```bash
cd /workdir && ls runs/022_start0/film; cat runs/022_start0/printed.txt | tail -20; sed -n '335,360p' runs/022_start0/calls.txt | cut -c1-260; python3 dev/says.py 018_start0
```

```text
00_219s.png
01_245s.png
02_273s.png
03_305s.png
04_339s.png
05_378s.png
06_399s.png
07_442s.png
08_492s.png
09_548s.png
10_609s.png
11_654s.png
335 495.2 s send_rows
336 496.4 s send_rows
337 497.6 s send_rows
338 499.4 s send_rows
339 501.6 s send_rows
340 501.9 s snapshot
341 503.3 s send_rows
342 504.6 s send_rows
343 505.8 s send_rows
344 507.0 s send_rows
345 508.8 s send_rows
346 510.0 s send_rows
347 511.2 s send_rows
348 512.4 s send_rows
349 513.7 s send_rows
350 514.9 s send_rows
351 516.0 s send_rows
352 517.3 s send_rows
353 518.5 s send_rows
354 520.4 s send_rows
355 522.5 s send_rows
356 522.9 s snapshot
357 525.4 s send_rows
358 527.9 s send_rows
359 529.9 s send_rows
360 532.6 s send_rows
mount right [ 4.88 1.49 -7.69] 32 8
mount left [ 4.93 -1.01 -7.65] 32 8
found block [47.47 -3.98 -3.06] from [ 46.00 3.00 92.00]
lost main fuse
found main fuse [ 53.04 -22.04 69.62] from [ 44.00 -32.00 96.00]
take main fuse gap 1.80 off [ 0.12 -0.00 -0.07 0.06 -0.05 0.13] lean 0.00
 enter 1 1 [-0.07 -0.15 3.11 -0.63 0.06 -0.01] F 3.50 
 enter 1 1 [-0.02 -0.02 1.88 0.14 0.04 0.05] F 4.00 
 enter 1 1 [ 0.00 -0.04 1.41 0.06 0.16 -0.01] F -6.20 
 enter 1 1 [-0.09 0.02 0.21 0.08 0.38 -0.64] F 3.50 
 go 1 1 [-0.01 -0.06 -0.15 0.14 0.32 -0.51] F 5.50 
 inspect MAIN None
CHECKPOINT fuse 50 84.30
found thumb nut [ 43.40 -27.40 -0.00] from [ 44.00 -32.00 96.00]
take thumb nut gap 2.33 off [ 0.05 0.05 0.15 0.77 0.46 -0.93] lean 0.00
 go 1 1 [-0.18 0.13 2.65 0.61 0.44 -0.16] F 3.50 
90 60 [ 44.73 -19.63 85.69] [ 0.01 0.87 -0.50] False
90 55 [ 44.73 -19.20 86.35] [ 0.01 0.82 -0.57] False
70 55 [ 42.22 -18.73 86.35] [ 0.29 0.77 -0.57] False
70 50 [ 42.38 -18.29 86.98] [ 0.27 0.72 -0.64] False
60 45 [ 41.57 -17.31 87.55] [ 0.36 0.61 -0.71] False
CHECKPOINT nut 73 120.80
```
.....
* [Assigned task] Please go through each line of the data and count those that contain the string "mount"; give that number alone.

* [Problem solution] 2